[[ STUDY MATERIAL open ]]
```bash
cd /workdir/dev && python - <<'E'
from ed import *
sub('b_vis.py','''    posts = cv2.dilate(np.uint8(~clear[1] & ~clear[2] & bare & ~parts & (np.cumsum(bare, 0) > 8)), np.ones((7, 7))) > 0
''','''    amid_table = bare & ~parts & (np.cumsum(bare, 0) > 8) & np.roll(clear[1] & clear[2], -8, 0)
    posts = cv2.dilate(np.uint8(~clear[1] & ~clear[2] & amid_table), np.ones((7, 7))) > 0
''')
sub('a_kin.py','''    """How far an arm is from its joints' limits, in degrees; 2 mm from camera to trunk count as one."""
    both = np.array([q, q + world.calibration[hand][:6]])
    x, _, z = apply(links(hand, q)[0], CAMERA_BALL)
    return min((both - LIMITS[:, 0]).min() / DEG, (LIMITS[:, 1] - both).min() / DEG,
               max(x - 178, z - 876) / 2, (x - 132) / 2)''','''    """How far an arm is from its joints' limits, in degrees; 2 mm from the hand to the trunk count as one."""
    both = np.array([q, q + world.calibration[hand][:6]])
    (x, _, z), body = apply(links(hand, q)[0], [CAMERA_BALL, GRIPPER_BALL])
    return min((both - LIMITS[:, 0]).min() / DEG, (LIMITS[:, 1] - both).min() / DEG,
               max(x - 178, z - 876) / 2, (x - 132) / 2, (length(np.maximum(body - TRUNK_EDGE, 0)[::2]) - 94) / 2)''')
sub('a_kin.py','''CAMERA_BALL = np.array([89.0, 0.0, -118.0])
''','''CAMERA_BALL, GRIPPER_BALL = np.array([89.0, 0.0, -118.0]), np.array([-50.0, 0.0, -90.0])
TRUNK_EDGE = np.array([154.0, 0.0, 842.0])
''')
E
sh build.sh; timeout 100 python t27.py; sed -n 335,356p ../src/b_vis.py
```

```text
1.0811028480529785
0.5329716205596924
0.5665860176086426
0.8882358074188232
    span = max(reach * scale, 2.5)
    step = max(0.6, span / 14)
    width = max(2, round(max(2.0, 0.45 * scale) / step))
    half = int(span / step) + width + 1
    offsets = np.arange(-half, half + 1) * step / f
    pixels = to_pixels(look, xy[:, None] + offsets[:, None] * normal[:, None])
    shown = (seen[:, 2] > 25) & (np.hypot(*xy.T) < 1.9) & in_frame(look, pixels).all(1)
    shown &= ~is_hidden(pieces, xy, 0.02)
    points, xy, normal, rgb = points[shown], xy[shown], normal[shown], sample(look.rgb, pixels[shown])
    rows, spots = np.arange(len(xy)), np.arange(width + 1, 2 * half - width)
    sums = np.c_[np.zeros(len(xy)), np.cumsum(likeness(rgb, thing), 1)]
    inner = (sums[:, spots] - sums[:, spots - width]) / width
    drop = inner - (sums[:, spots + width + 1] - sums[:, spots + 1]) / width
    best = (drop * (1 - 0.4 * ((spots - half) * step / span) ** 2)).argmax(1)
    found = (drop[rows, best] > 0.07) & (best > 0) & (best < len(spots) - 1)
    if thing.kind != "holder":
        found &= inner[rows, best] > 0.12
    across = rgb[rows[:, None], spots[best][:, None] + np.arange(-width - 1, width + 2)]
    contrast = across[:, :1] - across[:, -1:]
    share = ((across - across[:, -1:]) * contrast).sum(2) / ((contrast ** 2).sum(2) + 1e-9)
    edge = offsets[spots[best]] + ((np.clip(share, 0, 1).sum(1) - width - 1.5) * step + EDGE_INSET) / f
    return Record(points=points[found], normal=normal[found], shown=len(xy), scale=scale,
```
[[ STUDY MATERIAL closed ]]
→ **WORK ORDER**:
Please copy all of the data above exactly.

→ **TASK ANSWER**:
```bash
cd /workdir/dev && python - <<'E'
from ed import *
sub('b_vis.py','''    posts = cv2.dilate(np.uint8(~clear[1] & ~clear[2] & bare & ~parts & (np.cumsum(bare, 0) > 8)), np.ones((7, 7))) > 0
''','''    amid_table = bare & ~parts & (np.cumsum(bare, 0) > 8) & np.roll(clear[1] & clear[2], -8, 0)
    posts = cv2.dilate(np.uint8(~clear[1] & ~clear[2] & amid_table), np.ones((7, 7))) > 0
''')
sub('a_kin.py','''    """How far an arm is from its joints' limits, in degrees; 2 mm from camera to trunk count as one."""
    both = np.array([q, q + world.calibration[hand][:6]])
    x, _, z = apply(links(hand, q)[0], CAMERA_BALL)
    return min((both - LIMITS[:, 0]).min() / DEG, (LIMITS[:, 1] - both).min() / DEG,
               max(x - 178, z - 876) / 2, (x - 132) / 2)''','''    """How far an arm is from its joints' limits, in degrees; 2 mm from the hand to the trunk count as one."""
    both = np.array([q, q + world.calibration[hand][:6]])
    (x, _, z), body = apply(links(hand, q)[0], [CAMERA_BALL, GRIPPER_BALL])
    return min((both - LIMITS[:, 0]).min() / DEG, (LIMITS[:, 1] - both).min() / DEG,
               max(x - 178, z - 876) / 2, (x - 132) / 2, (length(np.maximum(body - TRUNK_EDGE, 0)[::2]) - 94) / 2)''')
sub('a_kin.py','''CAMERA_BALL = np.array([89.0, 0.0, -118.0])
''','''CAMERA_BALL, GRIPPER_BALL = np.array([89.0, 0.0, -118.0]), np.array([-50.0, 0.0, -90.0])
TRUNK_EDGE = np.array([154.0, 0.0, 842.0])
''')
E
sh build.sh; timeout 100 python t27.py; sed -n 335,356p ../src/b_vis.py
```

```text
1.0811028480529785
0.5329716205596924
0.5665860176086426
0.8882358074188232
    span = max(reach * scale, 2.5)
    step = max(0.6, span / 14)
    width = max(2, round(max(2.0, 0.45 * scale) / step))
    half = int(span / step) + width + 1
    offsets = np.arange(-half, half + 1) * step / f
    pixels = to_pixels(look, xy[:, None] + offsets[:, None] * normal[:, None])
    shown = (seen[:, 2] > 25) & (np.hypot(*xy.T) < 1.9) & in_frame(look, pixels).all(1)
    shown &= ~is_hidden(pieces, xy, 0.02)
    points, xy, normal, rgb = points[shown], xy[shown], normal[shown], sample(look.rgb, pixels[shown])
    rows, spots = np.arange(len(xy)), np.arange(width + 1, 2 * half - width)
    sums = np.c_[np.zeros(len(xy)), np.cumsum(likeness(rgb, thing), 1)]
    inner = (sums[:, spots] - sums[:, spots - width]) / width
    drop = inner - (sums[:, spots + width + 1] - sums[:, spots + 1]) / width
    best = (drop * (1 - 0.4 * ((spots - half) * step / span) ** 2)).argmax(1)
    found = (drop[rows, best] > 0.07) & (best > 0) & (best < len(spots) - 1)
    if thing.kind != "holder":
        found &= inner[rows, best] > 0.12
    across = rgb[rows[:, None], spots[best][:, None] + np.arange(-width - 1, width + 2)]
    contrast = across[:, :1] - across[:, -1:]
    share = ((across - across[:, -1:]) * contrast).sum(2) / ((contrast ** 2).sum(2) + 1e-9)
    edge = offsets[spots[best]] + ((np.clip(share, 0, 1).sum(1) - width - 1.5) * step + EDGE_INSET) / f
    return Record(points=points[found], normal=normal[found], shown=len(xy), scale=scale,
```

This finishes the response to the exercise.